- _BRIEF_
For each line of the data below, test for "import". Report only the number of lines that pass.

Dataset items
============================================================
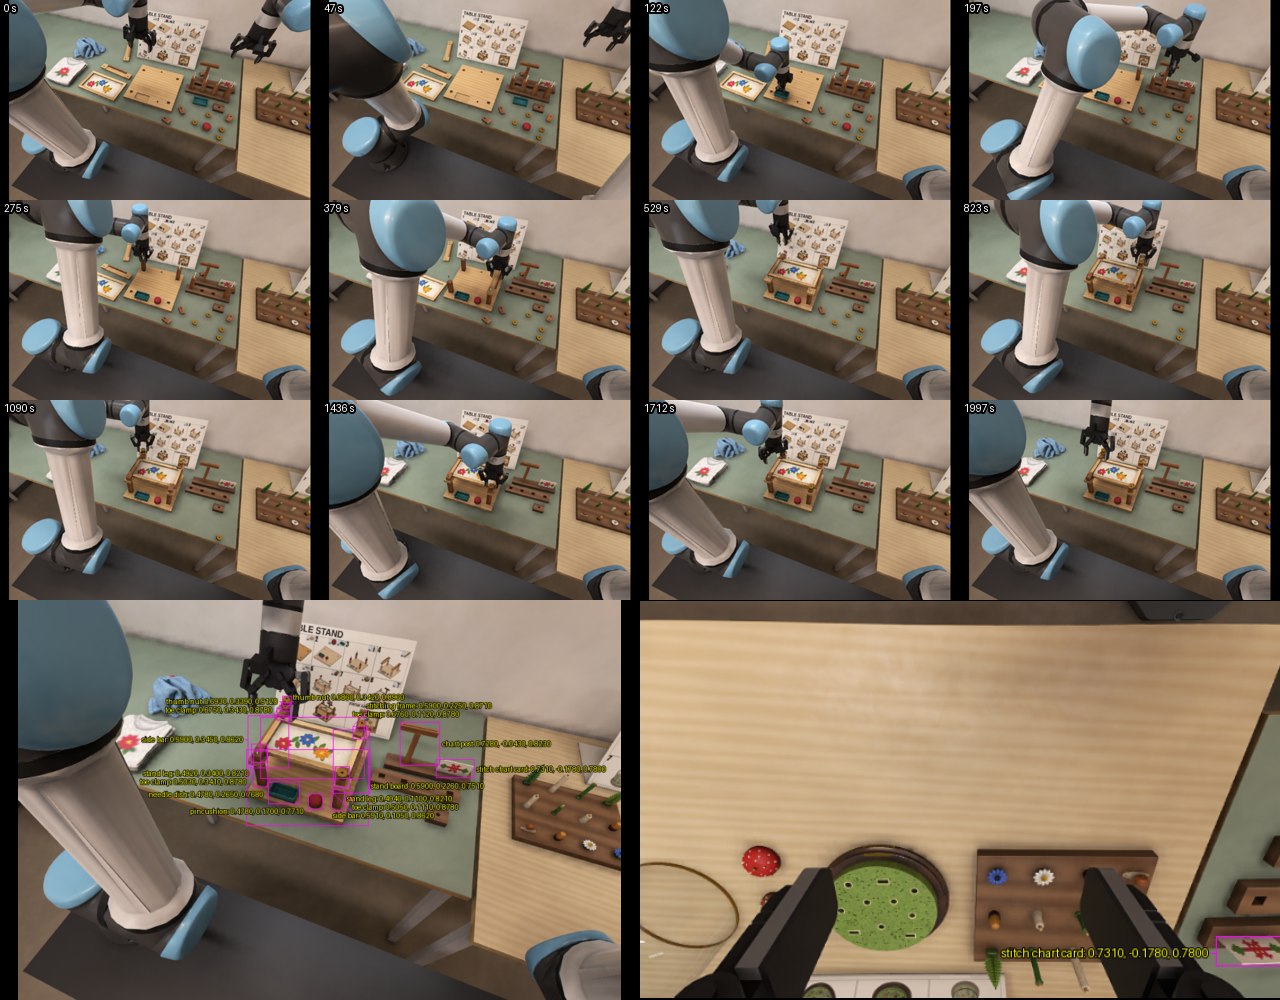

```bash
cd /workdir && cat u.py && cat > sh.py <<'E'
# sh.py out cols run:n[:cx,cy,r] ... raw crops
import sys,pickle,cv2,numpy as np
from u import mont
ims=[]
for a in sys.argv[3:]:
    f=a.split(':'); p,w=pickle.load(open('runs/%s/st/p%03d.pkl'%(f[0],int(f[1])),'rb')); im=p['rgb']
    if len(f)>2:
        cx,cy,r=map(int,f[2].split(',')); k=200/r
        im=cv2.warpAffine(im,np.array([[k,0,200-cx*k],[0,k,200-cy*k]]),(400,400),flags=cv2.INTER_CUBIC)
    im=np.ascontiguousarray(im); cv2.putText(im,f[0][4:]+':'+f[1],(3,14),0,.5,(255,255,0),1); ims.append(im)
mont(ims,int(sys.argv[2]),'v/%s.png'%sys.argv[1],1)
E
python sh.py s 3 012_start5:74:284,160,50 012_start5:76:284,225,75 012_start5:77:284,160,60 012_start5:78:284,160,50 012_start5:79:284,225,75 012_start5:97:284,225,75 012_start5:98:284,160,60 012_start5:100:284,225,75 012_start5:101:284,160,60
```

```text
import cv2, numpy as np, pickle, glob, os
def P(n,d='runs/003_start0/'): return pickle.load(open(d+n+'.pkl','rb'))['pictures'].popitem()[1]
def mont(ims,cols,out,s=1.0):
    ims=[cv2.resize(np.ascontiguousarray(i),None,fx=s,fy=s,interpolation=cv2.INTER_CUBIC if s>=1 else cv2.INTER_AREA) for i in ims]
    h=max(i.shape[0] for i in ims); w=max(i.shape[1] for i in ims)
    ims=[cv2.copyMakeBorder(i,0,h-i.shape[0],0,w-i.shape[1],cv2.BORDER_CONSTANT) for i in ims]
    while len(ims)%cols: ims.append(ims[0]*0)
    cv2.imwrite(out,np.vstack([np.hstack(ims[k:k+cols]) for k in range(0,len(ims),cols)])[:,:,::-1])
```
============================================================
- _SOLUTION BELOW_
3